Getting to spend a week traveling around central Costa Rica with my dad was a rare treat. This bonding trip was a last hurrah before I become a father myself, so we tried to pack in as much as possible. In between spotting poison dart frogs during rainforest treks, fishing for guapote (rainbow trout) in a primordial lake at the center of an extinct volcano crater, and relaxing in natural hot springs, we had a chance to check out the local food scene. These are my favorite culinary moments from our adventuresome excursion.
We had the best meal of the trip up in the cloud forest settlement of Monteverde. This tiny, backroom restaurant at the local artists cooperative serves well-executed comida tipica (traditional food) that’s equally fresh, flavorful, and filling. My arroz con pollo (rice with chicken) came with small salad and a glass of just-juiced guanabana (soursop), all of it simply delicious and well priced.
Stumbled across on an unassuming side street in the dusty tourist town of La Fortuna, this diminutive squeezed-to-order café came as a welcome surprise on a hot afternoon. I opted for a strawberry-mango smoothie, while Dad ordered a show stealing mango batido – fresh fruit blended with milk and ice – that I wanted to steal as soon as I’d tried a sip.

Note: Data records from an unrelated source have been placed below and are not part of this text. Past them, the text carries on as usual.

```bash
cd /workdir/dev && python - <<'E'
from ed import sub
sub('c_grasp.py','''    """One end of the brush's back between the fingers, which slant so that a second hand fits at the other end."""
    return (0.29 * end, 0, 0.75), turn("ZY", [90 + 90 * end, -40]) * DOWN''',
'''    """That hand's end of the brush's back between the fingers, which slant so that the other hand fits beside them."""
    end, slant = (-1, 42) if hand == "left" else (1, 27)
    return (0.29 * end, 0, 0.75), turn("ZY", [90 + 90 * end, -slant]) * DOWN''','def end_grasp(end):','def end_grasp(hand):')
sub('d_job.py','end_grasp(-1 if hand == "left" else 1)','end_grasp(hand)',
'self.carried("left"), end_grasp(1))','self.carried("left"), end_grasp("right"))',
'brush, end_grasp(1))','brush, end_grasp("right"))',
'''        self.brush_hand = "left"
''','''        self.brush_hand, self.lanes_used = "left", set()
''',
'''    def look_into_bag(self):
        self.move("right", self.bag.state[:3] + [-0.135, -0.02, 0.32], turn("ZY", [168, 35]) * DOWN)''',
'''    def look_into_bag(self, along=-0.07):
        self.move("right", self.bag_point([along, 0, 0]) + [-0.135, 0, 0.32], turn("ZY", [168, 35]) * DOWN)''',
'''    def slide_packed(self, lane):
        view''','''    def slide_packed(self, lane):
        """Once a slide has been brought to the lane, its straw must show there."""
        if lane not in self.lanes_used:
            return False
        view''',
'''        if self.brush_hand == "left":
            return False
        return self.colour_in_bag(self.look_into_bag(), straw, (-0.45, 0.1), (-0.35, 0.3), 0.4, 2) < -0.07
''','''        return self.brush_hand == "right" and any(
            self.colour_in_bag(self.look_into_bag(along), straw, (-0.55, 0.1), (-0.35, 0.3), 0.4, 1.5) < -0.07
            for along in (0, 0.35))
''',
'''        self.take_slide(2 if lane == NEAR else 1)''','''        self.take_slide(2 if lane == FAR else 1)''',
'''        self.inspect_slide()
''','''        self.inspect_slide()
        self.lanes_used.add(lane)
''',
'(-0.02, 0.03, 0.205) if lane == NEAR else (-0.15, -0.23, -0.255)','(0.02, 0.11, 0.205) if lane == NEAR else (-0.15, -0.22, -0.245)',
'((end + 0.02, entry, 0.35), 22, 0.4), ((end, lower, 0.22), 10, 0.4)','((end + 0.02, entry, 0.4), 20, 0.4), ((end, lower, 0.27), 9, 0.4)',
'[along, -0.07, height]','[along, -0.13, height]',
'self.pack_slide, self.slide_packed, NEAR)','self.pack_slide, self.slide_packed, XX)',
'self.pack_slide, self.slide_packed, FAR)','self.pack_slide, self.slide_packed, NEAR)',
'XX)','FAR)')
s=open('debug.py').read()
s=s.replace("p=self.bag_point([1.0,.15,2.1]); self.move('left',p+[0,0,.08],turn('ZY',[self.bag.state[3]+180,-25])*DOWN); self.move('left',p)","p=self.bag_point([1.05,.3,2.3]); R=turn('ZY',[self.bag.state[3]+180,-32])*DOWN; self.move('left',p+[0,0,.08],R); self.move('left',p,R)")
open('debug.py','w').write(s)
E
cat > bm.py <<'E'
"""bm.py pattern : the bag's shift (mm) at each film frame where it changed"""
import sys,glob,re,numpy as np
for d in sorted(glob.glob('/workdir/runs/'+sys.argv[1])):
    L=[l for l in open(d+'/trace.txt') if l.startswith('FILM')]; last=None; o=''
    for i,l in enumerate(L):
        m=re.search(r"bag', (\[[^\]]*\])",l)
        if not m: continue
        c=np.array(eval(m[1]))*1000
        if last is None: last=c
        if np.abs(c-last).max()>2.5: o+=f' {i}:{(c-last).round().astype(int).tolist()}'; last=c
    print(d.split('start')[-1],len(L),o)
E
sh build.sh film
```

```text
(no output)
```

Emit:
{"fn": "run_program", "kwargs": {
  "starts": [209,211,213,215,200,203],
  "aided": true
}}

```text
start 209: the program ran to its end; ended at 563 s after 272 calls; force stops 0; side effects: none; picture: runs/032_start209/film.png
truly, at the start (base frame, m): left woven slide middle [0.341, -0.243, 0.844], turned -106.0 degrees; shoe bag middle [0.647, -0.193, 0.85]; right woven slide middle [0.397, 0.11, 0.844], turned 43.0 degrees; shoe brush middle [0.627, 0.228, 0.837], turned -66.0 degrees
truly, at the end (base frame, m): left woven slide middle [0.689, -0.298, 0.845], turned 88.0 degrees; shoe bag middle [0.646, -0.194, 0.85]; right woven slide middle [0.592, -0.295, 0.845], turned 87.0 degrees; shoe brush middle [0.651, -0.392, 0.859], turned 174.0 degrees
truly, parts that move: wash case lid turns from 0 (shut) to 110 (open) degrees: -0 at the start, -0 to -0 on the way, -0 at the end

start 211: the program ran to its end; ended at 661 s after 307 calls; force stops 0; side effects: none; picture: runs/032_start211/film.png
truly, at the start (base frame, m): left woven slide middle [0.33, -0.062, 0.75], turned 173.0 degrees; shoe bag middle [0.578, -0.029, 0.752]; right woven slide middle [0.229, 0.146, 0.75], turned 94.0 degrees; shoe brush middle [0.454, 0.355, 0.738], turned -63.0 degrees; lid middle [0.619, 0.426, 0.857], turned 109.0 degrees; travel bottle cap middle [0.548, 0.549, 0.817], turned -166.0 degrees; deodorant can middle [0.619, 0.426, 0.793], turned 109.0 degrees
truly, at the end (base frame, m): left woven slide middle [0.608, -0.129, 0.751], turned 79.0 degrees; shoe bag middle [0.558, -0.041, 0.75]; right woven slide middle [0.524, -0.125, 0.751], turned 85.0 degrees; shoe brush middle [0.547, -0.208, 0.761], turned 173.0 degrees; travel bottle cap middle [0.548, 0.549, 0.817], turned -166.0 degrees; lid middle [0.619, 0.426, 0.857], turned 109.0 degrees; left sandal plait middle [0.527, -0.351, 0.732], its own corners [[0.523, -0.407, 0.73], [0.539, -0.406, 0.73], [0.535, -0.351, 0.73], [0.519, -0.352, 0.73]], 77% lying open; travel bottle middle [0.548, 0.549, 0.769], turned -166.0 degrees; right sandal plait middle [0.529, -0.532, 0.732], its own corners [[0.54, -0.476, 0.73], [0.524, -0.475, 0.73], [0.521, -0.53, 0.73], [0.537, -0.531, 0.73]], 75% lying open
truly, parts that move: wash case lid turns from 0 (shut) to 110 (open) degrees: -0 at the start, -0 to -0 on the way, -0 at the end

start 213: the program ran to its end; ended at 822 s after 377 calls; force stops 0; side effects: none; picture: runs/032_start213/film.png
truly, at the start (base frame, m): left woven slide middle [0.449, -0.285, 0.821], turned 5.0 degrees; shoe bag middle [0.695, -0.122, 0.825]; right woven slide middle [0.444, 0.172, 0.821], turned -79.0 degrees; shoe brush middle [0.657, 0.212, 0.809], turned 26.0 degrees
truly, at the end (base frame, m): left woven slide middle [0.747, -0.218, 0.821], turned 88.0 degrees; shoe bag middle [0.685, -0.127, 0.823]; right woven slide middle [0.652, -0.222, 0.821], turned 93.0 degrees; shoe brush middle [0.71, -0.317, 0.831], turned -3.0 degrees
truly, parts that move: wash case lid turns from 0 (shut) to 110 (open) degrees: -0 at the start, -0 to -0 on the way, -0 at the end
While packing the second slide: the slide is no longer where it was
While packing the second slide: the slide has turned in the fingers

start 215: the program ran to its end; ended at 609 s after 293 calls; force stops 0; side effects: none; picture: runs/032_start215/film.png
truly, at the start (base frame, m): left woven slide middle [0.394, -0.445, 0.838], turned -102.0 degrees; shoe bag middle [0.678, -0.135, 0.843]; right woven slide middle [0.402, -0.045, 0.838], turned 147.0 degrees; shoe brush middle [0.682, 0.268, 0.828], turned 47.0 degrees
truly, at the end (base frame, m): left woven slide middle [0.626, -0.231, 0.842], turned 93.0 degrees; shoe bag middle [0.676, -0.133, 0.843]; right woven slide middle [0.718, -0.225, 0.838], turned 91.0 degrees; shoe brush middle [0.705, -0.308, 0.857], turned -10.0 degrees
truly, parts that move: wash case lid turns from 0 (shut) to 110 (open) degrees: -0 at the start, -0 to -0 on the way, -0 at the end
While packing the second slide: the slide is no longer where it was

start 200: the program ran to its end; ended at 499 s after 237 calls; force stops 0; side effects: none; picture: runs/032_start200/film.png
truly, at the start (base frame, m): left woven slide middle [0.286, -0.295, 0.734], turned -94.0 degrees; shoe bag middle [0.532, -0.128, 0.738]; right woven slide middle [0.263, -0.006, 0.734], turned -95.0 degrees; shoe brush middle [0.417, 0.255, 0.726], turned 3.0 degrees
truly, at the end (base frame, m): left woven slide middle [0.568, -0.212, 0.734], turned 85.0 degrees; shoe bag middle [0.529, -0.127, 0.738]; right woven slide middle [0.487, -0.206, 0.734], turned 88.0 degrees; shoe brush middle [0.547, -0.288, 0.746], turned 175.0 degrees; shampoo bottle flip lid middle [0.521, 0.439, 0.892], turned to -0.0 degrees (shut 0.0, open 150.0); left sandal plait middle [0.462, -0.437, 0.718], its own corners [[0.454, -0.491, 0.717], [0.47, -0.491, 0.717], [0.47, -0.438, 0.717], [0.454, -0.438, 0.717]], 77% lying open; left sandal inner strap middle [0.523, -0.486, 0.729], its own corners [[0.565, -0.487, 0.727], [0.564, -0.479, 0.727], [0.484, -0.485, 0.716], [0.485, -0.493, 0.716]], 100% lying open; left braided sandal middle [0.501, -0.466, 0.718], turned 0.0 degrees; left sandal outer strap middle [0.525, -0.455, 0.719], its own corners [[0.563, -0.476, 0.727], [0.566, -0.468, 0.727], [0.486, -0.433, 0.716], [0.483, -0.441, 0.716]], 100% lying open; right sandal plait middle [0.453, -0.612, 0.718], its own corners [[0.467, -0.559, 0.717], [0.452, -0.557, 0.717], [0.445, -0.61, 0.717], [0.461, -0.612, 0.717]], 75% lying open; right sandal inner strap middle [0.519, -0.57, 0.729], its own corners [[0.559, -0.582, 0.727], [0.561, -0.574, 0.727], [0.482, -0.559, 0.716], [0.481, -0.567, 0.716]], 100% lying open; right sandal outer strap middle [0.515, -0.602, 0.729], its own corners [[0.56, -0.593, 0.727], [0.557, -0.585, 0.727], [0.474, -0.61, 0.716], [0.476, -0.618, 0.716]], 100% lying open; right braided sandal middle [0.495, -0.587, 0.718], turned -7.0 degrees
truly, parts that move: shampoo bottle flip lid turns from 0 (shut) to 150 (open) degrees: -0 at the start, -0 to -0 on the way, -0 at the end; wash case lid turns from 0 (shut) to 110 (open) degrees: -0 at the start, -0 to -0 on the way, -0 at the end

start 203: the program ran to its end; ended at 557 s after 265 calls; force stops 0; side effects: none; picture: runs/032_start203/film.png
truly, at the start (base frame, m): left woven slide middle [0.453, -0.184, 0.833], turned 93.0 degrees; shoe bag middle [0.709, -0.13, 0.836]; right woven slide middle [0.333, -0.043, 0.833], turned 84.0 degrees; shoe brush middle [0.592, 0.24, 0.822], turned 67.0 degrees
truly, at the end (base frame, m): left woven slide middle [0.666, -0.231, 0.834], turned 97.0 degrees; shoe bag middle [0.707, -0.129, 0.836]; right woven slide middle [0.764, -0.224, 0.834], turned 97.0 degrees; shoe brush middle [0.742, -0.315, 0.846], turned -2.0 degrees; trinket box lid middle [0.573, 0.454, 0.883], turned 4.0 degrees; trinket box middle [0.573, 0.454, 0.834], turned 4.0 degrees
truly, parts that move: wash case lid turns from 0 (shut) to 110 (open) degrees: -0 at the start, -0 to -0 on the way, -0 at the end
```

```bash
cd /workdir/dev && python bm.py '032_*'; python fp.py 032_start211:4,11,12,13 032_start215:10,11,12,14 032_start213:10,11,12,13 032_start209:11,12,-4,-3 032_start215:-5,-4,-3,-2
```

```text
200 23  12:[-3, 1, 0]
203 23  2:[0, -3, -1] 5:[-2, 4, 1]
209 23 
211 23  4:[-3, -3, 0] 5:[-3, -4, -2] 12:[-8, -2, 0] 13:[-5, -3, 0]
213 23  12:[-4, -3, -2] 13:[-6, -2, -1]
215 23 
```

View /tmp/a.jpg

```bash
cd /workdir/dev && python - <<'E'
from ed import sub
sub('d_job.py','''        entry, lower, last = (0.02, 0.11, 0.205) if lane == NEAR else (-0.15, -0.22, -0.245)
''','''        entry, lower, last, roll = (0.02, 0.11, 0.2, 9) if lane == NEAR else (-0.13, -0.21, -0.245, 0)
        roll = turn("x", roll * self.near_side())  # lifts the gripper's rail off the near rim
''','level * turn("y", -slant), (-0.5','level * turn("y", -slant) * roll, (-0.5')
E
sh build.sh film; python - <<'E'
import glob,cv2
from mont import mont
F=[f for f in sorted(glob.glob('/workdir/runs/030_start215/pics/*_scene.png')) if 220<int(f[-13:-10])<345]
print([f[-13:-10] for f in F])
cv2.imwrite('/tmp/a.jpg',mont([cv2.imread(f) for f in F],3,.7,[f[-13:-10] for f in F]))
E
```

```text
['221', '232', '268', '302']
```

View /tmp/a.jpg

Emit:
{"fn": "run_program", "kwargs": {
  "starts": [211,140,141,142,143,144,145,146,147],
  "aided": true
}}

Otherwise known as the German Bakery (not to be confused with the Austrian Bakery, which is just a few doors down the hill), this laidback operation in Nuevo Arenal is perfect for breakfast. Strong cappuccinos go well with a basket of the house-made rolls and hearty whole wheat toast, or maybe one of their winning cinnamon buns.
My favorite coffee in the world comes from one of the most difficult-to-reach roasters on the planet. Their rich dark roast is more than worth the three-hour drive over pothole-riddled dirt roads. A pick-me-up espresso was so outstanding that my 85-year-old father declared it was one of the best he had ever enjoyed in his entire life. And this is coming from a guy who has enjoyed dopios from the tip to the top of Italy.
This unassuming gem in Nuevo Arenal offers an excellent representation of regional fare. Breakfasts were particularly memorable. I always ordered a casado – a plate full of scrambled eggs, gallo pinto (spiced rice and beans), fresh slices of avocado, a few fried plantains, fresh sour cream or a slab of fresh Costa Rican cheese, and one or two palm-sized tortillas.